Lorsque Lee Yeon s'est plaint de la fréquence à laquelle on lui servait des omelettes, Jung Kook a esquissé un sourire en coin. Il a ensuite haussé les épaules, expliquant qu'il s'entraînait pour devenir un maître en la matière. Lee Yeon, en retour, a tourné la tête et a souri d'un air taquin : « Oh là là ! Tu as déjà atteint un certain niveau ! »

« Min-i-yeon ! Alors, tu vas déjeuner ? »

« J’y ai mis tellement d’efforts, que je ne peux pas m’empêcher de le manger. »

Elle essaya de mettre la moitié de l'œuf roulé sur la cuillère de riz mélangé en une seule bouchée, mais c'était trop gros, alors elle en retira une partie. Jeongguk, assis à côté d'elle, ajouta quelques légumes avec ses baguettes. Elle leva les yeux vers lui, perplexe, tandis que Jeongguk la regardait avec un sourire. Elle baissa la tête, légèrement rouge, et avala silencieusement le riz qui refusait de passer.

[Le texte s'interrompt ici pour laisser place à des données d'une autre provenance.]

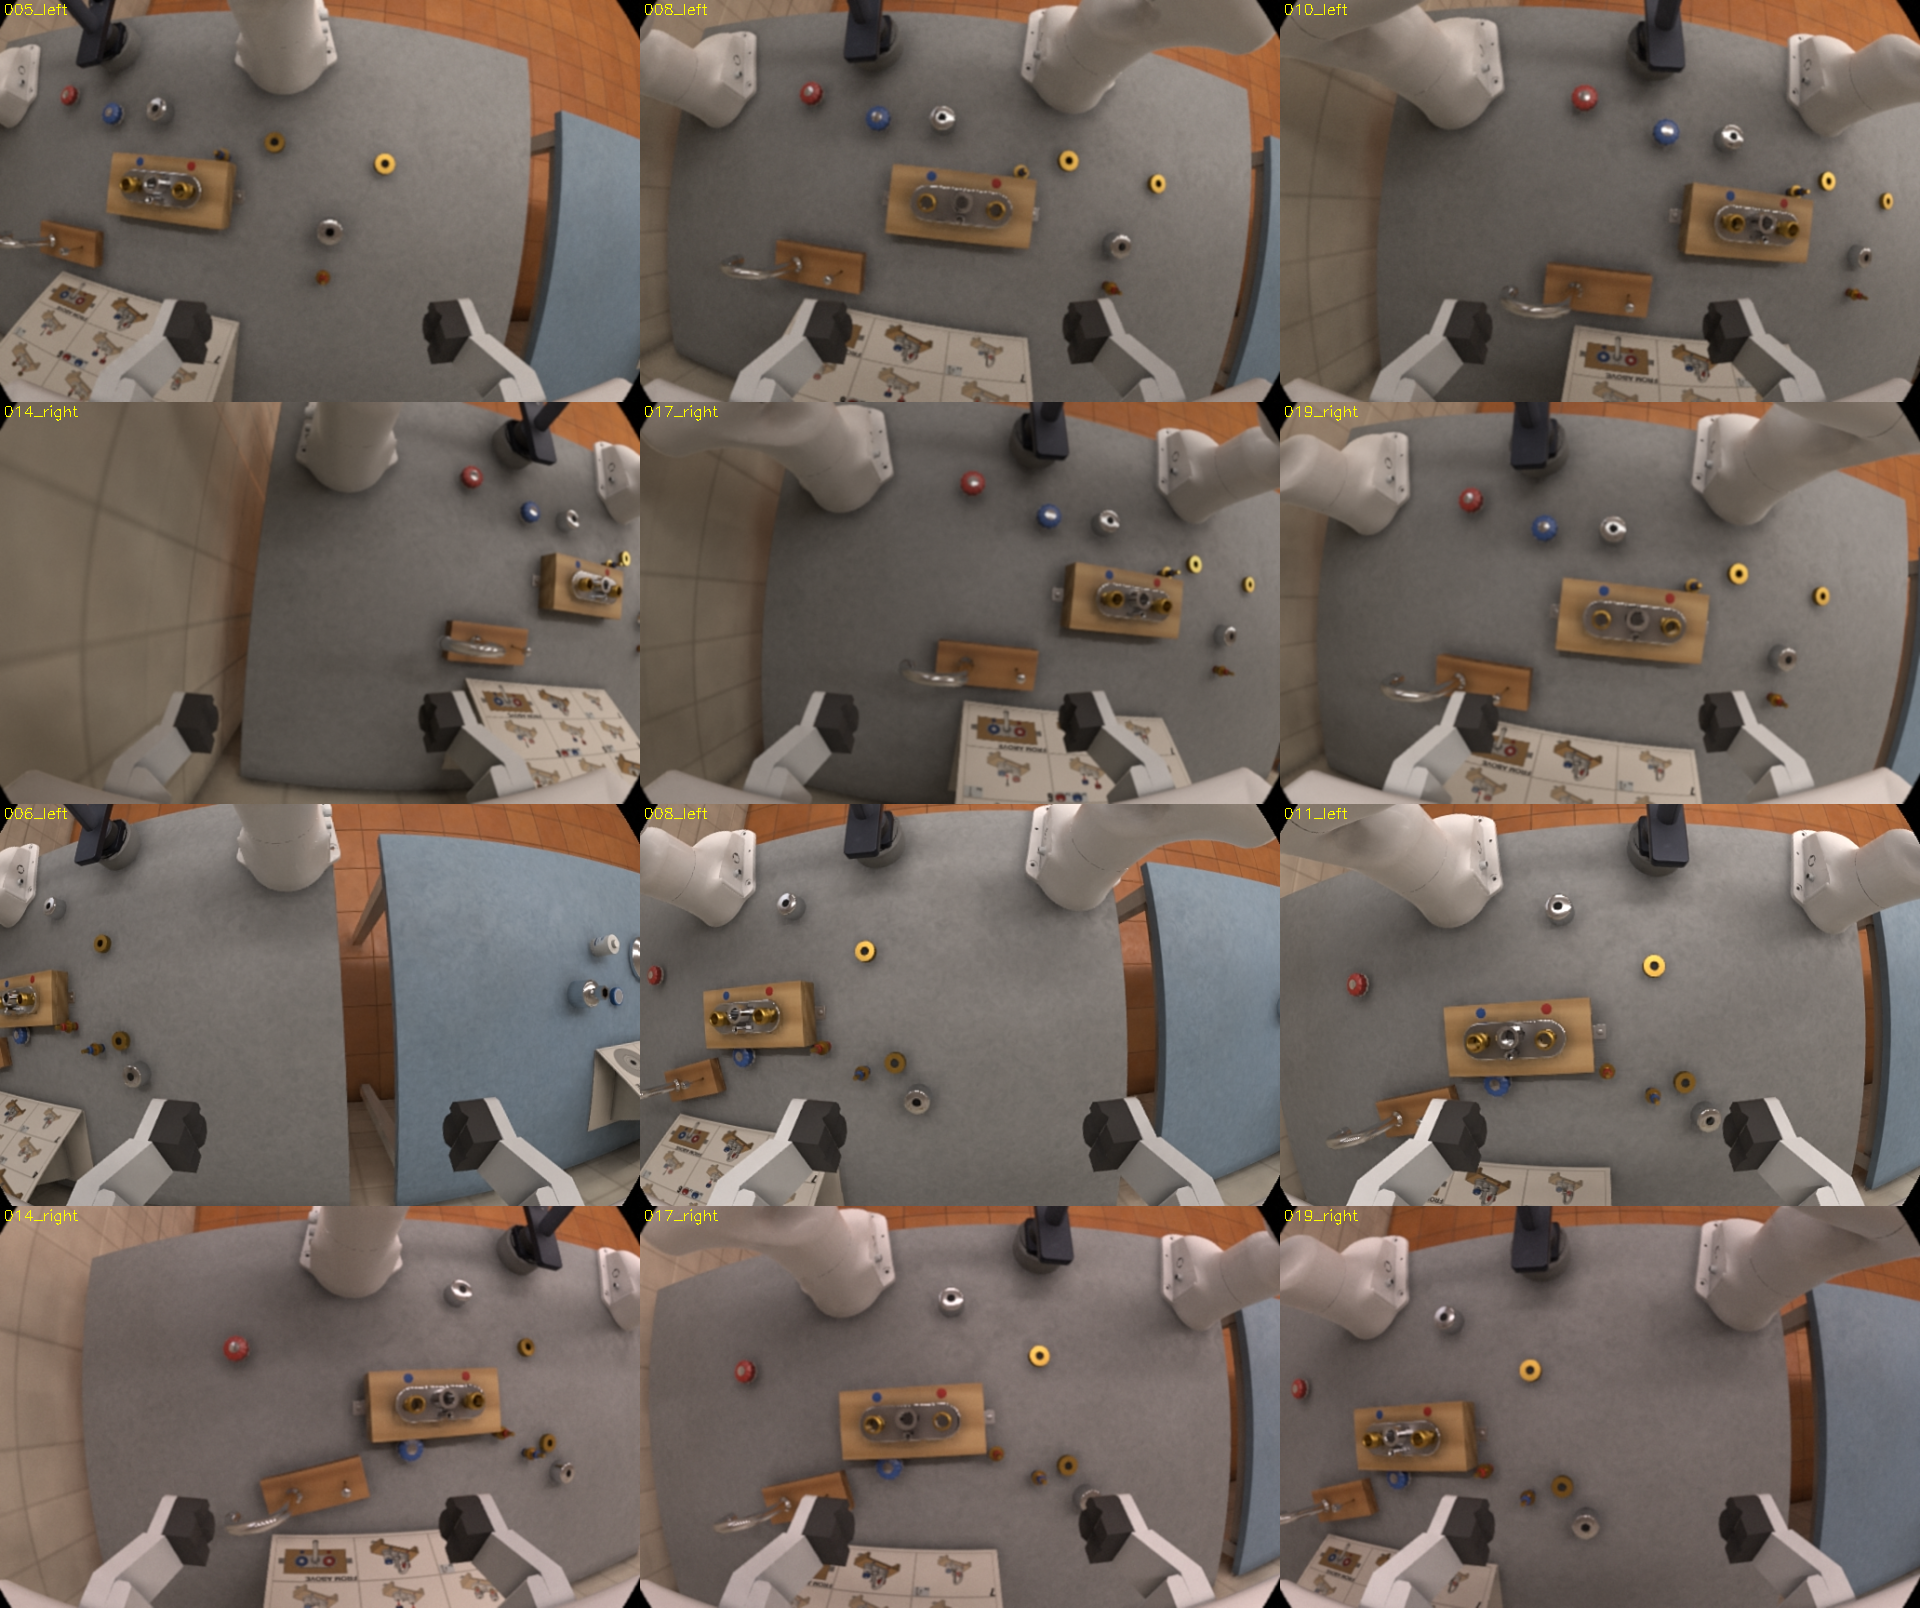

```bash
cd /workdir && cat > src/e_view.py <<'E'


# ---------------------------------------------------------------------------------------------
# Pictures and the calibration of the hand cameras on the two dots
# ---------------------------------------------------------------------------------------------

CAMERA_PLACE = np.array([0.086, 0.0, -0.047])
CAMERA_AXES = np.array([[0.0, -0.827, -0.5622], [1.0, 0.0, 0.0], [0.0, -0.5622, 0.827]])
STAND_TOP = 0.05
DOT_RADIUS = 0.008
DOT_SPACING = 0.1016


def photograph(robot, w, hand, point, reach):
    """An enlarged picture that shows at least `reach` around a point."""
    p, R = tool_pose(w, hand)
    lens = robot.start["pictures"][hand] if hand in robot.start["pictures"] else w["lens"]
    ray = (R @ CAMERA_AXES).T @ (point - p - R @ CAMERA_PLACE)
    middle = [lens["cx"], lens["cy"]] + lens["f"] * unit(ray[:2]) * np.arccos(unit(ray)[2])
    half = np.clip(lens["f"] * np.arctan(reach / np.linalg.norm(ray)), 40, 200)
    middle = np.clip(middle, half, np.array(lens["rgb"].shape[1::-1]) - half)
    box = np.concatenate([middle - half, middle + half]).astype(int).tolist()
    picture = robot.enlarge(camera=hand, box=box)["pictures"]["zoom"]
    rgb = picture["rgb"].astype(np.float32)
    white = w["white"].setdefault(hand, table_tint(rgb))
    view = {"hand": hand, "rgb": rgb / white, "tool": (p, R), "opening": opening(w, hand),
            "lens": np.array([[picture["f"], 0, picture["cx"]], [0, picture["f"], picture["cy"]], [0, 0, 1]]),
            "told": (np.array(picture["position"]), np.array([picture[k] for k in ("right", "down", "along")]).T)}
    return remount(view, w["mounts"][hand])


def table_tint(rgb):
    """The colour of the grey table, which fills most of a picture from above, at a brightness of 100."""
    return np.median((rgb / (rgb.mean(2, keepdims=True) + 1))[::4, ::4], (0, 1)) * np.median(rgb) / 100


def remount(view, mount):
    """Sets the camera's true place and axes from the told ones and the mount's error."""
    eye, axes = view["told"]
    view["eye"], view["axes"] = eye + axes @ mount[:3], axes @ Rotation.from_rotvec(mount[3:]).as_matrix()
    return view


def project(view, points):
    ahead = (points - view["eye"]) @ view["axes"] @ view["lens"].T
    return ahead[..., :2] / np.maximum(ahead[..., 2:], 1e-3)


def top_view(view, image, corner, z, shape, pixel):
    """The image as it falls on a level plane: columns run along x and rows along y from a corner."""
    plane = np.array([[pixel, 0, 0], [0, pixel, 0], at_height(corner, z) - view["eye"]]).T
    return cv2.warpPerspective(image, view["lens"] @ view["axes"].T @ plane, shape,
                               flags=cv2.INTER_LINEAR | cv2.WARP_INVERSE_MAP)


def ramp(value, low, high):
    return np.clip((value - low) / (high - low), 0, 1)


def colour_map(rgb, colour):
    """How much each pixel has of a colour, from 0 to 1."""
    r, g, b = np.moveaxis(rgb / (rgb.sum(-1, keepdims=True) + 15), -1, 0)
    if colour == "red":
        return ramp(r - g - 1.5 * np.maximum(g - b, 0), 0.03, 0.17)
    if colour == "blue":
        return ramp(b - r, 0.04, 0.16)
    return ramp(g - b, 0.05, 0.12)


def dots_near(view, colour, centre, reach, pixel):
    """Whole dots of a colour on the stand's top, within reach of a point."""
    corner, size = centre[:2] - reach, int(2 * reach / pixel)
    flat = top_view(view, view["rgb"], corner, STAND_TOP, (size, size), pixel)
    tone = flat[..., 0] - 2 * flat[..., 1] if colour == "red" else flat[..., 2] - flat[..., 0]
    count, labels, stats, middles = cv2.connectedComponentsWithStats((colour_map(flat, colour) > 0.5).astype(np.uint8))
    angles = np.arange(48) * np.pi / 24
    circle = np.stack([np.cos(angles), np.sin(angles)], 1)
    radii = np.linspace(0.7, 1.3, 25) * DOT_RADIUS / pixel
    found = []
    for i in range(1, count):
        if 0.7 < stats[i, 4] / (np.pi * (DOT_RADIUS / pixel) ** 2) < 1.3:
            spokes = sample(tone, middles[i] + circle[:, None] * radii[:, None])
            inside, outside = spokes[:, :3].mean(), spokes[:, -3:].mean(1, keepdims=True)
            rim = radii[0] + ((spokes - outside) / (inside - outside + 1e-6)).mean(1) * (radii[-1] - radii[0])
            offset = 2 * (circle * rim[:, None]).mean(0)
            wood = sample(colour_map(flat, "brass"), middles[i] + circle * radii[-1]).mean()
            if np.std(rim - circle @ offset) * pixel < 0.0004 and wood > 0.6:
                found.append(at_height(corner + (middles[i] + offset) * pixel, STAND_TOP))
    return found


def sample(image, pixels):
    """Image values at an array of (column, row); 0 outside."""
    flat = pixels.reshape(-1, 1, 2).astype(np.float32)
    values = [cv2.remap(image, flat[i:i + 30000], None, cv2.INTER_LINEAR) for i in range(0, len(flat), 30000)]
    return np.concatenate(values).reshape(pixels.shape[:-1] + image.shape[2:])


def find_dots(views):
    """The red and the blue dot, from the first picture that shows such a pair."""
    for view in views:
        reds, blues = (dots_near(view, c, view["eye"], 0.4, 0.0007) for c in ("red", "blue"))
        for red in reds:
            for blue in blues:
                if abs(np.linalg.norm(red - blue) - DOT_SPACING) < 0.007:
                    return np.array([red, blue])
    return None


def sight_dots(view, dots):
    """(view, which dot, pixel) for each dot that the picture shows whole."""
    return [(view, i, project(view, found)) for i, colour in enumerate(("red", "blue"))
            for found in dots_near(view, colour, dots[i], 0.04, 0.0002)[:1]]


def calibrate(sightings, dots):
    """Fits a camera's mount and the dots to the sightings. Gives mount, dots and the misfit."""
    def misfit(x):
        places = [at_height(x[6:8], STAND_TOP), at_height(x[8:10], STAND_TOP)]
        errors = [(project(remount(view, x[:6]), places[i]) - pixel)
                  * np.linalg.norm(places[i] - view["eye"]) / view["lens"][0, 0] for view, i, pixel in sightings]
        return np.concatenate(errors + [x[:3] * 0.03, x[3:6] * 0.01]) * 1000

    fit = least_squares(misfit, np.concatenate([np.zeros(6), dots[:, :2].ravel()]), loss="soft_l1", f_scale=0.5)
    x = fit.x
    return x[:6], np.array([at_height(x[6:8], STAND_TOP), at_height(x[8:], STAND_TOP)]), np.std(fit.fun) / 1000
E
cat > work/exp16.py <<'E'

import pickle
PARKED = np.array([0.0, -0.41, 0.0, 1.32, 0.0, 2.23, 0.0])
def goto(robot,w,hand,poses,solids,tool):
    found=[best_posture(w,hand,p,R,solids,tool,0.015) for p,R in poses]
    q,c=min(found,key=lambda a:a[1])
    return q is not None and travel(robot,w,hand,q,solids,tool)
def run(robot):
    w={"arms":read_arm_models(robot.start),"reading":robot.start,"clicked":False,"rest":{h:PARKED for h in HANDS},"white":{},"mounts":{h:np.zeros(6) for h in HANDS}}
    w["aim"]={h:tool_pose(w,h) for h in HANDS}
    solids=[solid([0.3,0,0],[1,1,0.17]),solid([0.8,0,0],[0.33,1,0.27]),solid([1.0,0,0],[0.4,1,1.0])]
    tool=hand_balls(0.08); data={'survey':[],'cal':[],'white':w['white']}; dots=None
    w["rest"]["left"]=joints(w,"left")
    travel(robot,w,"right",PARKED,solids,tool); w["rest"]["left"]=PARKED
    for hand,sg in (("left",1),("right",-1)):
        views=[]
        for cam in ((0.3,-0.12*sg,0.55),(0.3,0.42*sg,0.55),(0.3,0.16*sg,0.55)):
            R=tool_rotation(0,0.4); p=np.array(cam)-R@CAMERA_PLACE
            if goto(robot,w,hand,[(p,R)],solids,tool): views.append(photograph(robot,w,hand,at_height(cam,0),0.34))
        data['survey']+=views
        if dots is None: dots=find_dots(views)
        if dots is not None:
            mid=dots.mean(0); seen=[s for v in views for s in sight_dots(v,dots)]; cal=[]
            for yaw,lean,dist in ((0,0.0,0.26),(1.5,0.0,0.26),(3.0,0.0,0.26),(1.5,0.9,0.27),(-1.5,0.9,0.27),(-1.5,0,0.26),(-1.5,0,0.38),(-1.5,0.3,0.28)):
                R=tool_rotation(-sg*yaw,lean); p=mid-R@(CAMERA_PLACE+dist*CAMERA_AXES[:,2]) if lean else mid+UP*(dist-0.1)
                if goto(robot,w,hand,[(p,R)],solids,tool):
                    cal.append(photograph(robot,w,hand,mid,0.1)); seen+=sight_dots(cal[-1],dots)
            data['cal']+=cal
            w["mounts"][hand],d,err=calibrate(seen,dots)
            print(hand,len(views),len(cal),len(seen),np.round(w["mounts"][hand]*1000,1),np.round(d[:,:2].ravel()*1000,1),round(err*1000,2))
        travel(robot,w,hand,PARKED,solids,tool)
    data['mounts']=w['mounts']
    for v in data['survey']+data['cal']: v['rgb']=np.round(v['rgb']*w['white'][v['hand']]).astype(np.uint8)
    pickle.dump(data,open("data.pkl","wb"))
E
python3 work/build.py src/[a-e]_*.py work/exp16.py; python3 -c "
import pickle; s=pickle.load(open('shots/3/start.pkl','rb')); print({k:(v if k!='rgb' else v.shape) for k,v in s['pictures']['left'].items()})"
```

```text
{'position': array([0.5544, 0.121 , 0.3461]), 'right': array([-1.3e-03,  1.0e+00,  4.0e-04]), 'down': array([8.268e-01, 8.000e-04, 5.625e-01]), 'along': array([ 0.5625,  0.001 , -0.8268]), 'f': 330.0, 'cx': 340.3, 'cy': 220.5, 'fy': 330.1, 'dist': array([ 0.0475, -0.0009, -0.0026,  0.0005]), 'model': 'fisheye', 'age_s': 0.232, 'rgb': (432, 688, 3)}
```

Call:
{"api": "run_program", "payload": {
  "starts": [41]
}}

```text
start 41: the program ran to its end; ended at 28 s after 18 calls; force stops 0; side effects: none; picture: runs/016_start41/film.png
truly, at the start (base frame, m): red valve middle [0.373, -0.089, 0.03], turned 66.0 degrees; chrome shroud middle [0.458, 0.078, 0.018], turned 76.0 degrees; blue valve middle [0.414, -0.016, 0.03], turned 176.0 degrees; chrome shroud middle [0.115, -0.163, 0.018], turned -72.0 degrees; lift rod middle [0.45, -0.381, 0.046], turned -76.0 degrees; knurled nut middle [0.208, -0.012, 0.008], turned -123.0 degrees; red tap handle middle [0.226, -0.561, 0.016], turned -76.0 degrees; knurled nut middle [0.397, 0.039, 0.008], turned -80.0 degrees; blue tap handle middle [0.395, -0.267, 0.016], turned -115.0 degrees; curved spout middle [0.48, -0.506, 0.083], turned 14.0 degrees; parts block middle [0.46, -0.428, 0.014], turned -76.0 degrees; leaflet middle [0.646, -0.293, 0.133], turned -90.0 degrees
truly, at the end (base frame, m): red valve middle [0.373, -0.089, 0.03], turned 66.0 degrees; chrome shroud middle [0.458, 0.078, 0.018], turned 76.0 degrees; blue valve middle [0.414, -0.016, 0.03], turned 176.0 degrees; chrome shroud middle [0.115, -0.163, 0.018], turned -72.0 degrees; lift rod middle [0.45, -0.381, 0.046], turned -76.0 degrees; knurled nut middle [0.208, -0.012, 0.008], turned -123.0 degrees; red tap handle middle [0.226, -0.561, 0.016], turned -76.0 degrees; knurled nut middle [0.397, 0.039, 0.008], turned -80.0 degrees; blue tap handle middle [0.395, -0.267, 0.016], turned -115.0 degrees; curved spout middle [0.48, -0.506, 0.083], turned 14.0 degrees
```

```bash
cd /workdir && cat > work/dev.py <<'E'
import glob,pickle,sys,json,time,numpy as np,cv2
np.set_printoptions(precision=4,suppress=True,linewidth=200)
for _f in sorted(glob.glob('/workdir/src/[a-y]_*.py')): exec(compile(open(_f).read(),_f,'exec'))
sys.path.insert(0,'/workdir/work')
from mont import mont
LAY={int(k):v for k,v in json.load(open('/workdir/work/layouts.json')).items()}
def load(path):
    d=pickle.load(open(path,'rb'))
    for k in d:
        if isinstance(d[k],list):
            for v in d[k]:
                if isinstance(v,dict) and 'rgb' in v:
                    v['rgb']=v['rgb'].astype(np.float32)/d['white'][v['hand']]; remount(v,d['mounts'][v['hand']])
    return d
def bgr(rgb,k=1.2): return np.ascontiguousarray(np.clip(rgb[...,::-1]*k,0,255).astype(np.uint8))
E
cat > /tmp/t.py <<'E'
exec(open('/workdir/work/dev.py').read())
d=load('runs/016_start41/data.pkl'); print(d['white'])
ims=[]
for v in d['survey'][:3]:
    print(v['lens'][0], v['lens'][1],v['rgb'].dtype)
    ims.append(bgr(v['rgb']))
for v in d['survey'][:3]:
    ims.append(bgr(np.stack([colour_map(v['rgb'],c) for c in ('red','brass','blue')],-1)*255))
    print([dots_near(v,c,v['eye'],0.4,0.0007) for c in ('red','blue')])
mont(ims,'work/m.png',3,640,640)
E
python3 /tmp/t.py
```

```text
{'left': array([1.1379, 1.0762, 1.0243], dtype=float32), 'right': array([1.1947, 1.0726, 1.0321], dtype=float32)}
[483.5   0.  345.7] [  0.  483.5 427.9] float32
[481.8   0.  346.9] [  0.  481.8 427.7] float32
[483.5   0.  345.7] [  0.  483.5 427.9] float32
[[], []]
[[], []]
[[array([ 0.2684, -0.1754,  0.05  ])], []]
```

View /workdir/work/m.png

Cet après-midi-là, j'ai glissé une lettre dans la boîte aux lettres rouge à côté de la poste. POST. La peinture blanche s'était écaillée, ne laissant apparaître que les lettres P et S, et un message vaguement écrit.
Enfin, j'espère que la lettre arrivera à destination.



P et S. Ai-je noté ma destination ? C’était peut-être intentionnel. J’ai du mal à vous oublier. Les roses blanches que vous m’avez offertes ce jour-là sont déjà complètement fanées. Je les oublierai désormais. Adieu.